= Lwów Scientific Society =

Lwów Scientific Society (Towarzystwo Naukowe we Lwowie) was a Polish learned society founded in 1901 in Lwów by Oswald Balzer as the Association of Support of Polish Sciences. In 1920, the name was changed into Lwów Scientific Society, and after World War II, when the city of Lwów was annexed by the Soviet Union, the Society was moved to Wrocław, where it exists under the name Wrocław Scientific Society.

The Society was the most important of the scientific organizations of Lwów. Its purpose was development and progress of sciences in all areas of human knowledge. It was divided into three departments:
- philological,
- historical-philosophical,
- mathematical-natural.
Also, there was a section of history of arts and culture.

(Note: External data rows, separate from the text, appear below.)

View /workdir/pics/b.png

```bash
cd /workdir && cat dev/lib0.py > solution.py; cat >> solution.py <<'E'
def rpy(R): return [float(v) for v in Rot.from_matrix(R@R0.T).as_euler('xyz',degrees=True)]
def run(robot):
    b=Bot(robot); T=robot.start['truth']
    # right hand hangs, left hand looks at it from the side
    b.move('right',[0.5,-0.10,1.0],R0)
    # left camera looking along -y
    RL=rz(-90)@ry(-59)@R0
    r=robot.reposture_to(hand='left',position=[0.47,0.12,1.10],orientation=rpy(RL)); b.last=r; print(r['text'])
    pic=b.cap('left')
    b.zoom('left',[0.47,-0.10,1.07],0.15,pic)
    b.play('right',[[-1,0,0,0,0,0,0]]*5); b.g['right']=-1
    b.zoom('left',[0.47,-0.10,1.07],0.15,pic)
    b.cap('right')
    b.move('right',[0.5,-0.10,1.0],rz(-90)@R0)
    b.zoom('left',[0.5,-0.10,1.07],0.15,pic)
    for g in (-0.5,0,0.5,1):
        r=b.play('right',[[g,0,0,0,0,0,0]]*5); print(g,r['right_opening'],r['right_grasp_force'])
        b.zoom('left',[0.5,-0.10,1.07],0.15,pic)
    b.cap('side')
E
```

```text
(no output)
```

Every year in June, a general meeting was called in which the director and secretary general made a report on Society's activities. It was financed by the Polish government as well as its own foundation and private donors. Members of the Society were divided into active and adopted, most of them were professors of Lwów's colleges. In 1927, the Society was directed by Oswald Balzer, and the deputy was Władysław Abraham.

Among members of the Society were such renowned names as Jan Baudouin de Courtenay, Aleksander Brückner, Stefan Banach, Henryk Arctowski, Leopold Caro, Benedykt Dybowski, Hugo Steinhaus and Rudolf Weigl.